The Exclusionary & Customization Advantage: Beyond standard industry exclusions (fossil fuels, gambling, weapons, tobacco, cannabis, etc.), ACS conducts in-house, revenue-tested research. This allows them to capture nuances and specific factors that broad market ESG data providers like MSCI often overlook. They can identify and react to emerging sustainability threats or corporate supply chain issues long before they register on a major index’s radar.
The Activism Advantage: Unlike traditional ETFs or passive direct indexing, which act as silent owners, ACS actively leverages its position as a shareholder to drive positive real-world outcomes. They participate in shareholder activism and engagement such as voting proxies intentionally for ESG values and financially supporting investor associations that collectively advocate for systemic climate and social policy changes.
These funds can be held by the firm’s custodian or any 3rd party custodian of the investor’s choice. Investors can execute transactions just like they would in any account managed by an investment counsellor. This makes the mechanics of custody easier compared to finding a back door to using ETFs when dealing with large amounts.
Comparing the Approaches: A Framework for Family Offices
When evaluating how to deploy capital into passive public equities, family offices should weigh these three options across four distinct lenses:
| Feature | Institutional ESG ETFs (e.g., iShares Advanced Suite) | Custom Direct Indexing | Smart Beta Funds (e.g., ACS Responsible Beta™) |
|---|---|---|---|
| Underlying Fees | Ultra-Low (a few bps to ~17 bps) | Moderate (20 bps to 40 bps) | Moderate-High (45 bps to 65 bps) |
| Tax Optimization | Low (bundled structure limits individual stock movement) | Maximum (ideal for tax-loss harvesting & security donations) | Moderate (fund-level efficiency, withholding tax risks for exempt investors and registered accounts holding US stocks) |
| Screening & Customization | Standardized (reliant on major index providers) | High (fully customizable client-specific screens) | Deep & Proprietary (captures nuances major providers miss) |
| Shareholder Activism | None | None | High (proactive proxy voting & systemic advocacy) |
Aligning Wealth and Value Without Conflict of Interest
Navigating various investment options for values aligned family office investors considering indexing requires absolute objectivity. One of the structural realities of the wealth management industry is that the implementation choice is frequently dictated by how an advisor gets paid, rather than what is best for the family.

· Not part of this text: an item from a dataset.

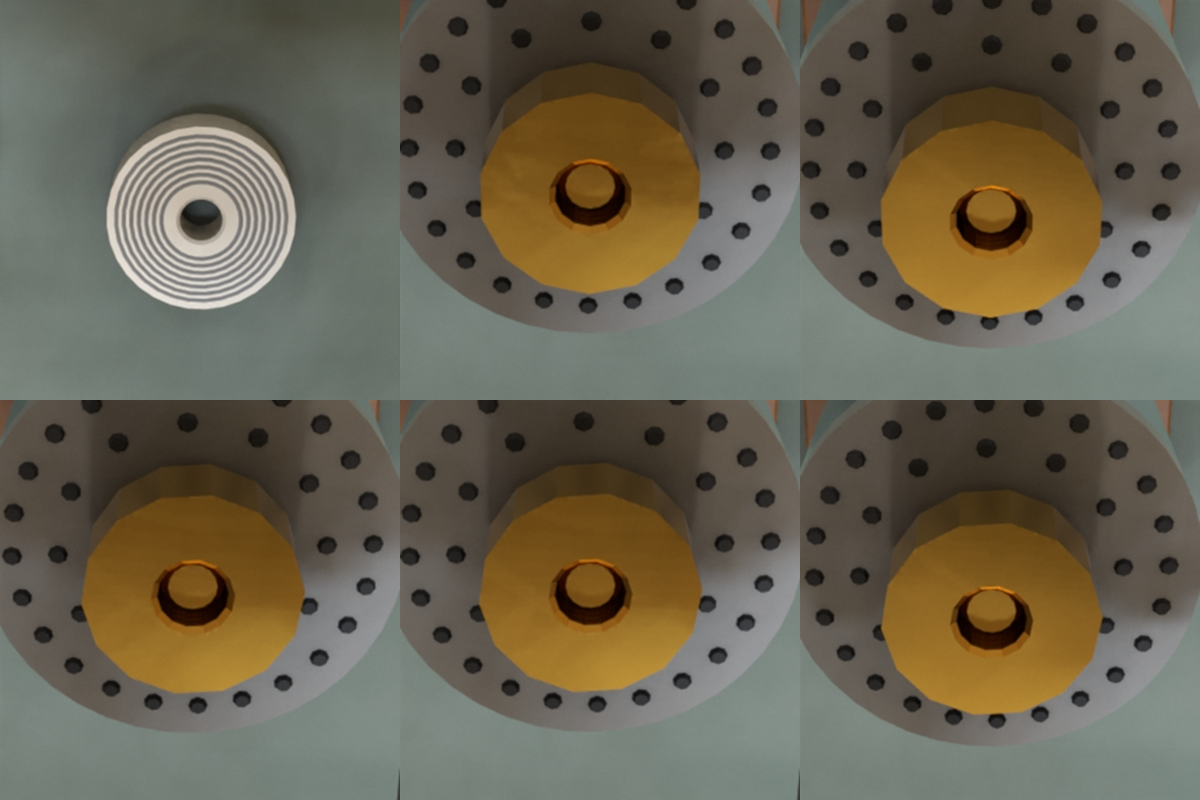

Our family office operates on a structurally unique model: we enable values-aligned investors to fully capitalize on innovative passive indexing strategies, and we do not take fees for investment advice. By entirely decoupling our operational model from asset-under-management (AUM) advice fees, we maintain absolute neutrality. Whether a client’s personal values and financial structure are best served by low-cost institutional ETFs, a highly tax-efficient direct indexing structure, or an activist smart-beta fund, our sole mandate is proper execution and absolute alignment. We will make the arrangements for the most optimal holding structure, and we’ll also fill out forms and gather info for reporting so you can incorporate all your investments into a wholistic view of your wealth. For families who view their wealth as an instrument of purpose, ensuring that your advisory structure is as uncompromised as your values isn’t just an advantage, it is a necessity.